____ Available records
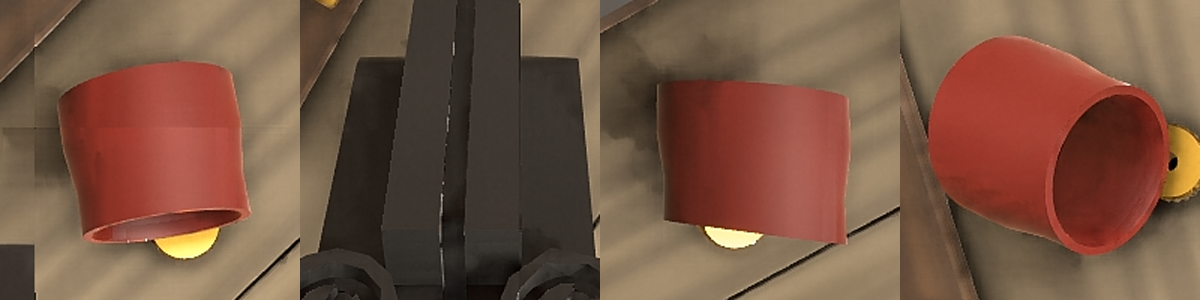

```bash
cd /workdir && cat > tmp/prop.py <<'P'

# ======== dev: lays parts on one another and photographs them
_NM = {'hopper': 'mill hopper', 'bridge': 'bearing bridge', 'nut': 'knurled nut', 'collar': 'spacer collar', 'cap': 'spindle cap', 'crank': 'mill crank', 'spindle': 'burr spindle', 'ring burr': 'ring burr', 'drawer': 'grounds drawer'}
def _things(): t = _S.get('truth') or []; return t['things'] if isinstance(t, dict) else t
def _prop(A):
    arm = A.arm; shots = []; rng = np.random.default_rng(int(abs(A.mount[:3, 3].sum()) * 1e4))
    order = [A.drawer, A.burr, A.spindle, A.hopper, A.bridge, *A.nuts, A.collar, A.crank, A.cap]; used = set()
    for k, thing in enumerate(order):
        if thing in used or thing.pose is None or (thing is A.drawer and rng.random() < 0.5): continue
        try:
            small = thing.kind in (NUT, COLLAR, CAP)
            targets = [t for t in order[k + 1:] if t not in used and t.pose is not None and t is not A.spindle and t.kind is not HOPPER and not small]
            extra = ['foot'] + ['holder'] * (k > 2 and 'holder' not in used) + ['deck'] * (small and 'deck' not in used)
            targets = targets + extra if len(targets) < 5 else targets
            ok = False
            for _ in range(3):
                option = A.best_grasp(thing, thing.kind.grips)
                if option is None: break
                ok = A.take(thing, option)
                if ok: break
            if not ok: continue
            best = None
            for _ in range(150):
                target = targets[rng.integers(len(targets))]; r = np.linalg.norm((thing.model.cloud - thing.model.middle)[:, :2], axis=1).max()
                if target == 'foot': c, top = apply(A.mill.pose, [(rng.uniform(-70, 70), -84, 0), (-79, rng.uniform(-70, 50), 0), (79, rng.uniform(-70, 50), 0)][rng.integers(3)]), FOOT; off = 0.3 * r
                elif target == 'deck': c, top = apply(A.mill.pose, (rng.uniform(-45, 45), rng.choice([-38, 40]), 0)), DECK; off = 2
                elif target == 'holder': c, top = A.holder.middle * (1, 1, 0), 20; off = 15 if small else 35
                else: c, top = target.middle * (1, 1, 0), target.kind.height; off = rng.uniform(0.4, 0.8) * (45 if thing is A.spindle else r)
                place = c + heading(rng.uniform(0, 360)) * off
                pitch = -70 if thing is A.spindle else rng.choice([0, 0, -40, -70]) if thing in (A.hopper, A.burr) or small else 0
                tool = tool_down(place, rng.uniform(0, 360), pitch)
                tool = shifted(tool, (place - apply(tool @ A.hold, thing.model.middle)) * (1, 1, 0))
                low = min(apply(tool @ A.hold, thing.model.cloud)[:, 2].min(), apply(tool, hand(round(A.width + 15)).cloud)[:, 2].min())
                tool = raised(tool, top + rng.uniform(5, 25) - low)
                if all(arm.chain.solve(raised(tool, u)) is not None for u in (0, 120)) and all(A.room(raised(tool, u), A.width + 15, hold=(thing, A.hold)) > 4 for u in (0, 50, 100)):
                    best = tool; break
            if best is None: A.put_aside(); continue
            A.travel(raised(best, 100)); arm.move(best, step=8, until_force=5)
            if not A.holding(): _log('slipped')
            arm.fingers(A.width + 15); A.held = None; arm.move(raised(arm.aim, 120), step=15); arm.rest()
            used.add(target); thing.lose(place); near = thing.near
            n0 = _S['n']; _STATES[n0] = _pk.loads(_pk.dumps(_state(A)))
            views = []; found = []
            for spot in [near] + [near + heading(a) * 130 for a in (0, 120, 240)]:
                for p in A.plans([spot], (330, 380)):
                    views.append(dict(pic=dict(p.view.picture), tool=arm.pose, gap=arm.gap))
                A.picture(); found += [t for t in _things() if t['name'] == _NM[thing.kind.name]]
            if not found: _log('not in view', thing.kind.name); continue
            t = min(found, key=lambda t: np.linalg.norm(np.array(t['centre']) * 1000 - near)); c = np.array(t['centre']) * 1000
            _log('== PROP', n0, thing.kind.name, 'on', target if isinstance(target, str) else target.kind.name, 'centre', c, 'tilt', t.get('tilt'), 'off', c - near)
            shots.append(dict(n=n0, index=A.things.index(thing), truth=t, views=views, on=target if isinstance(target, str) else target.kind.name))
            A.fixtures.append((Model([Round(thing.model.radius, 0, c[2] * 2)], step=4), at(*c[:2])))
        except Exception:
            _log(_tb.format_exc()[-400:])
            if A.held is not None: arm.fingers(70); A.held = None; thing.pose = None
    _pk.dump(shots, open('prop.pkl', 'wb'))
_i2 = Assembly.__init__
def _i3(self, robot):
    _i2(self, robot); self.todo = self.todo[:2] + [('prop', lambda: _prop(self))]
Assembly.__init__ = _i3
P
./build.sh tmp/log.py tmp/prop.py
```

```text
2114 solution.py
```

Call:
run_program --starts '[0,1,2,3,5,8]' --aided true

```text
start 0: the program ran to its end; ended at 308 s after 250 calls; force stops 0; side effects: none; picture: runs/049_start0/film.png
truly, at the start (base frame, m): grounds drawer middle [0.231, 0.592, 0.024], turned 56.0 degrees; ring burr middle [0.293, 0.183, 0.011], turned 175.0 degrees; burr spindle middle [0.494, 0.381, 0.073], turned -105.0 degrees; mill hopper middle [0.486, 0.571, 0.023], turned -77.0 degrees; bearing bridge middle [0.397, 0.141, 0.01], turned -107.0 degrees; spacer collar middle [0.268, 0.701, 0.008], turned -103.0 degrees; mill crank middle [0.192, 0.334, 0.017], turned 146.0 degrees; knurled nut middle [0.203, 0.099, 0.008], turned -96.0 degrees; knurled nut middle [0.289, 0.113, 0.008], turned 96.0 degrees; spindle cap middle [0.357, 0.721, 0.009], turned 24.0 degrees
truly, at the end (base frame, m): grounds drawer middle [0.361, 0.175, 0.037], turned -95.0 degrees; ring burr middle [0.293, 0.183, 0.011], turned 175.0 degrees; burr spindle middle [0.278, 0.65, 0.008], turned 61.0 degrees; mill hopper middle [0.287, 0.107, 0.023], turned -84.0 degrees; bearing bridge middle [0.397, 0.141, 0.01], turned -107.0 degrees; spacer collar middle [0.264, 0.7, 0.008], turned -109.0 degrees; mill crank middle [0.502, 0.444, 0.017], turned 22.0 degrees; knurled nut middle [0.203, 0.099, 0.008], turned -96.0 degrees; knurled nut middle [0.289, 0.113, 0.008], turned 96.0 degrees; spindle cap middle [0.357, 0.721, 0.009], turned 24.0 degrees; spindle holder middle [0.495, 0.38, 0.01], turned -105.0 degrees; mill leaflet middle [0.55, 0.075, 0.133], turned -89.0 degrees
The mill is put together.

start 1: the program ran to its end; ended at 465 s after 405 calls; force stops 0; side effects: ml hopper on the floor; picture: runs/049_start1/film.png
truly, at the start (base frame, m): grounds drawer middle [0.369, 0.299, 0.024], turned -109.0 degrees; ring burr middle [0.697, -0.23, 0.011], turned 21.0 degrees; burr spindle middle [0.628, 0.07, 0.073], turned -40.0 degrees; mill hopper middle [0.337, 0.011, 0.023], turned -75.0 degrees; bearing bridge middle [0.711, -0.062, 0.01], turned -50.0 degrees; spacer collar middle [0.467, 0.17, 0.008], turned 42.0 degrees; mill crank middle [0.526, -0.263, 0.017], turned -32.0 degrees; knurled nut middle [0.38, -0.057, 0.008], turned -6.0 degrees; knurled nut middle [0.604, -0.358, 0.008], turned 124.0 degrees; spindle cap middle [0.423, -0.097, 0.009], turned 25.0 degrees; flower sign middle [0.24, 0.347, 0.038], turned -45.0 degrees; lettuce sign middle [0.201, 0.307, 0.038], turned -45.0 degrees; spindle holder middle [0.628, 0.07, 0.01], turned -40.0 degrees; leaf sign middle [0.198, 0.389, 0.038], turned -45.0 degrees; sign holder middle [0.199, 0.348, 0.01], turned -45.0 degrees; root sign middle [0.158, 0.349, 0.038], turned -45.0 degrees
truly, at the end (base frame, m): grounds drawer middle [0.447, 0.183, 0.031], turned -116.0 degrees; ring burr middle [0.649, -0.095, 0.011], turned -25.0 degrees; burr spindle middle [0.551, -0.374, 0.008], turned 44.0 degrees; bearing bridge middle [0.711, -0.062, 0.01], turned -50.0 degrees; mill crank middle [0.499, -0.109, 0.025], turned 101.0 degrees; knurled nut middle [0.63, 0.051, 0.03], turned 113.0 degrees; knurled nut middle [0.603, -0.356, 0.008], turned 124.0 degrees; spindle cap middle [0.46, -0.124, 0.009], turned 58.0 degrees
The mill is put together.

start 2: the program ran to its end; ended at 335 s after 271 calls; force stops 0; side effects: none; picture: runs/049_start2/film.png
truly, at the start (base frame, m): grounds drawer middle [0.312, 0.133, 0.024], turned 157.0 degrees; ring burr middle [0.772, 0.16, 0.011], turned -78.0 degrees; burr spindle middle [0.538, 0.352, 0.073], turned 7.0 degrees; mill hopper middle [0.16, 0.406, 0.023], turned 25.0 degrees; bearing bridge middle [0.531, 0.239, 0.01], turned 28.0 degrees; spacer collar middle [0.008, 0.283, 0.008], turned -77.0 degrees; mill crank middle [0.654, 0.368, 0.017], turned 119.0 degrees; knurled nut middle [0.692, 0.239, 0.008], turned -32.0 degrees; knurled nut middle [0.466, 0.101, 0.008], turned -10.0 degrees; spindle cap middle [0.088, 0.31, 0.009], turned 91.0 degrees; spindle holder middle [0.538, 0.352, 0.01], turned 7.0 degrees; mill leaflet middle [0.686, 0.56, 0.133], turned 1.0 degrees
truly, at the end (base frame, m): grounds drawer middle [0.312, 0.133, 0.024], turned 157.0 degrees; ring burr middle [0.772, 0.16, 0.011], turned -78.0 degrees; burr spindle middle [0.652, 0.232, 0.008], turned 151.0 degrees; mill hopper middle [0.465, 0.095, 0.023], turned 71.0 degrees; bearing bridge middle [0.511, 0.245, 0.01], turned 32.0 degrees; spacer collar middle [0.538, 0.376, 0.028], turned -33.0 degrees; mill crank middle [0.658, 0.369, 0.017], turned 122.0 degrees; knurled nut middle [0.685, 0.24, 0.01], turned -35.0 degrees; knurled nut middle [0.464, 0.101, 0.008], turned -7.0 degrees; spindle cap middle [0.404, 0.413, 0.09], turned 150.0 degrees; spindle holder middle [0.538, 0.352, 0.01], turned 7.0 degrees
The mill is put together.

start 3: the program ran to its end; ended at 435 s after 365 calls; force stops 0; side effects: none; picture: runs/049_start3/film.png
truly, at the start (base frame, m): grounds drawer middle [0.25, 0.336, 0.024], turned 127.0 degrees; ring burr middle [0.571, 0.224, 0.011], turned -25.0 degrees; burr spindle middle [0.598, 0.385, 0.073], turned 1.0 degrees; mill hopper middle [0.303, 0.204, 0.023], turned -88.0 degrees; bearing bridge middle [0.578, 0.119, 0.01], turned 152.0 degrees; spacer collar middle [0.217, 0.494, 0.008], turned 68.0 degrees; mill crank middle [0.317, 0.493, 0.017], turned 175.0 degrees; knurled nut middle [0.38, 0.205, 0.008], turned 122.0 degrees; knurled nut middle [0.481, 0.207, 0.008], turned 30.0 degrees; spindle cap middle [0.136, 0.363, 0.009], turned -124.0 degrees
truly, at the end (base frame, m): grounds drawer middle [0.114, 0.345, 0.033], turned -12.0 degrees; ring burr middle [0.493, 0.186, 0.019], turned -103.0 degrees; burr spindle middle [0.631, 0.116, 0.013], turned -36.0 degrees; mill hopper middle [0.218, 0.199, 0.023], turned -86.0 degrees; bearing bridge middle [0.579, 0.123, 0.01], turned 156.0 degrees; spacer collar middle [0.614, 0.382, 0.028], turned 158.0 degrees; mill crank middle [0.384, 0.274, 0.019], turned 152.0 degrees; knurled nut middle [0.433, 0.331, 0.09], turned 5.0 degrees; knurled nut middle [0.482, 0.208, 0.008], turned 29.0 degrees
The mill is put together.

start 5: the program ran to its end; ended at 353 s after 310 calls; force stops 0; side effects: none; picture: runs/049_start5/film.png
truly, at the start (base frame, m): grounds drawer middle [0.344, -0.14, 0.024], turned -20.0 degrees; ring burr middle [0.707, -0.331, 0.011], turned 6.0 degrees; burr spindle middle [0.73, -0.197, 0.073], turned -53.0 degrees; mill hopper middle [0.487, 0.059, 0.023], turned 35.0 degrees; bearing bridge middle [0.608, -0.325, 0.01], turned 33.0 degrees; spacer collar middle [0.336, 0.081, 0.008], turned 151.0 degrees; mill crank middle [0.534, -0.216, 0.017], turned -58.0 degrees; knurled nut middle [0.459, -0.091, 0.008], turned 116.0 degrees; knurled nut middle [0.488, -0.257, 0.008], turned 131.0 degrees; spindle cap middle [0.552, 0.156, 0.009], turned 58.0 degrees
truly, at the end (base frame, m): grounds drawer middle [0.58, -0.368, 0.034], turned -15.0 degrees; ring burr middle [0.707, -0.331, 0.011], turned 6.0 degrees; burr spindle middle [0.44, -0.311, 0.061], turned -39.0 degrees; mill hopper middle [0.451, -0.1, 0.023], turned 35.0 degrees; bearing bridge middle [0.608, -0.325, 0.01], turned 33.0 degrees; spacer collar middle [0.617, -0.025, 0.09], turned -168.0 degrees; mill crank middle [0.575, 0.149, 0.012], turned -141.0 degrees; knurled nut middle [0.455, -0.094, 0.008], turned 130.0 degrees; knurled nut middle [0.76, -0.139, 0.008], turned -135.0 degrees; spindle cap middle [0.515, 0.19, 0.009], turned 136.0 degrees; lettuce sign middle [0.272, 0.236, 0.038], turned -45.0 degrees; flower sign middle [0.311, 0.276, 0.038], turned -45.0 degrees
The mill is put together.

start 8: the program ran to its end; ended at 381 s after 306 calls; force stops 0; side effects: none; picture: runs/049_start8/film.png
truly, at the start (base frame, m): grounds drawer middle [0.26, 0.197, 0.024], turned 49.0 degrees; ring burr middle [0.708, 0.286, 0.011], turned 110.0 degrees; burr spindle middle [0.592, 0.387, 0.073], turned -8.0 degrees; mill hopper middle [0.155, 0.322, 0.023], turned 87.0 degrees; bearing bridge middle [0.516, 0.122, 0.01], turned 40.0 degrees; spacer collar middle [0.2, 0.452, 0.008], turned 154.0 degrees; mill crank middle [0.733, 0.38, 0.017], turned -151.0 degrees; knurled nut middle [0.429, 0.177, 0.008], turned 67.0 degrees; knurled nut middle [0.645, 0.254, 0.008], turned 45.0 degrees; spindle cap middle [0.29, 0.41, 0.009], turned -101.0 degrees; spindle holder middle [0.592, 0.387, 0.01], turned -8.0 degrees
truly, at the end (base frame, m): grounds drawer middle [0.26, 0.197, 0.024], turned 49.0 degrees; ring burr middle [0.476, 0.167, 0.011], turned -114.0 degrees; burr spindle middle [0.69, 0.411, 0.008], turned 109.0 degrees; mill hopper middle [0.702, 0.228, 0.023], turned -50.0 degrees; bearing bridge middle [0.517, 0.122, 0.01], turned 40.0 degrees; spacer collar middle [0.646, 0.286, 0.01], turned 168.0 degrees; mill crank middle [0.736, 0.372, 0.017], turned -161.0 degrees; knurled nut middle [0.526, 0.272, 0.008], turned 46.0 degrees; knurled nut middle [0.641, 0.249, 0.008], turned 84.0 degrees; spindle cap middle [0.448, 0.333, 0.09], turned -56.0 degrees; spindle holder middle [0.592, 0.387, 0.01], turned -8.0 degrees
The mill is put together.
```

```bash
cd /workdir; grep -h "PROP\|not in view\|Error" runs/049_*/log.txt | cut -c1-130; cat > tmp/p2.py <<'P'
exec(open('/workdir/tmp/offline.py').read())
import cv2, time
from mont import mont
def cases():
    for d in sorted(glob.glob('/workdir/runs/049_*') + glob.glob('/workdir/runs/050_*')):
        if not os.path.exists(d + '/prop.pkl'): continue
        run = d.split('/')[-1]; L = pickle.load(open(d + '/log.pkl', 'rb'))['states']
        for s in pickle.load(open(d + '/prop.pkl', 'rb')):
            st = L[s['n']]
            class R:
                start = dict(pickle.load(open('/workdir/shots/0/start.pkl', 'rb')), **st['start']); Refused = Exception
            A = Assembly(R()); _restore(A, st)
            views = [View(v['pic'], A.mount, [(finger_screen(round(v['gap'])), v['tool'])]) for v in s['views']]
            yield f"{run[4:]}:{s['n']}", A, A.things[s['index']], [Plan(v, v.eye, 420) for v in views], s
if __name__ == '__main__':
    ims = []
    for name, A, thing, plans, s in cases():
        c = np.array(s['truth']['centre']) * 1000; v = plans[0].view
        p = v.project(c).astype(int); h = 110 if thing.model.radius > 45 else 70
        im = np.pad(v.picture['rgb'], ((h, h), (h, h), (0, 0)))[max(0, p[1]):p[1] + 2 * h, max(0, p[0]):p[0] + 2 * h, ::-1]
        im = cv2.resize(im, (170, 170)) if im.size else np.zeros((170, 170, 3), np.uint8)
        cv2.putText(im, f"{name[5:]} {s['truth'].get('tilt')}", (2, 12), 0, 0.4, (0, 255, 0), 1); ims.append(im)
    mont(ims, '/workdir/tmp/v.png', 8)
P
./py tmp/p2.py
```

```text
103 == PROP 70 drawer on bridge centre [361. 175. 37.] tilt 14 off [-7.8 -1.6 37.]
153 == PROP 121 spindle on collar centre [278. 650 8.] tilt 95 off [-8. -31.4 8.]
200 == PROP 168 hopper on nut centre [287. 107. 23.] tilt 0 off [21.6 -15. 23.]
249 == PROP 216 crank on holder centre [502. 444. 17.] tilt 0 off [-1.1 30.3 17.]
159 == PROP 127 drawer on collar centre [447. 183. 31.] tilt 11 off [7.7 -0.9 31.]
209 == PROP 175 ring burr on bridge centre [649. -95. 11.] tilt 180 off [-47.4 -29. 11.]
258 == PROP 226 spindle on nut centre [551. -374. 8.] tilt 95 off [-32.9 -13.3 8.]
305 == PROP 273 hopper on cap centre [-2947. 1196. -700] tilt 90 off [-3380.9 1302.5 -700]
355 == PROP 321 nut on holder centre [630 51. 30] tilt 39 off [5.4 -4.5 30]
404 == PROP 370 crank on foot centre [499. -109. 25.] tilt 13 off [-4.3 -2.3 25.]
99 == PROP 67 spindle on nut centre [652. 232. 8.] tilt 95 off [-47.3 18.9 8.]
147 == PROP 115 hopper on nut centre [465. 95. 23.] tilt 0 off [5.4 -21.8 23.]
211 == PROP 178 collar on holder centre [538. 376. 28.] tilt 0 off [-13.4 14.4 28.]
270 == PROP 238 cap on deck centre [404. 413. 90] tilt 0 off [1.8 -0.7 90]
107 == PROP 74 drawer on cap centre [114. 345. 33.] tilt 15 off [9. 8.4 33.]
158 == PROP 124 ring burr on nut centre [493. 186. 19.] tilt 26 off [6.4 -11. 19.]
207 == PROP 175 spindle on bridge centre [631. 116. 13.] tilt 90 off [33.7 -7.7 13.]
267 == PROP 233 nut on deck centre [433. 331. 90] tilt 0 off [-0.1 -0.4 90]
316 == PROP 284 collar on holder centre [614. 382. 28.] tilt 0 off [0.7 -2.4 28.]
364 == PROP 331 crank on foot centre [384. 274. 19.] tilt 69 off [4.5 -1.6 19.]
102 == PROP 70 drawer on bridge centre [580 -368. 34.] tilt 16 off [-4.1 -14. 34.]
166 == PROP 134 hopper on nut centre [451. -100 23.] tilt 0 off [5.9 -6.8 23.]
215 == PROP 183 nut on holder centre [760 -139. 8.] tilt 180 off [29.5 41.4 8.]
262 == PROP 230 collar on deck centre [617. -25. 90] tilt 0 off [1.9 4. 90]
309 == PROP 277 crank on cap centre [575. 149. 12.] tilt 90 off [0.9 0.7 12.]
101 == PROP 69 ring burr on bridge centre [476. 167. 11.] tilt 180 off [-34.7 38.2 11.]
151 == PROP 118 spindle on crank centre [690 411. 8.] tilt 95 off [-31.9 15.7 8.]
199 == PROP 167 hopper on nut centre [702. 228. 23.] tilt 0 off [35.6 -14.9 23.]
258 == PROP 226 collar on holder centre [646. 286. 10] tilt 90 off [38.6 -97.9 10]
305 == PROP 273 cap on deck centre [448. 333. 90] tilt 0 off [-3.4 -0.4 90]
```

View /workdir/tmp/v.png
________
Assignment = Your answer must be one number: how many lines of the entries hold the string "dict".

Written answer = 4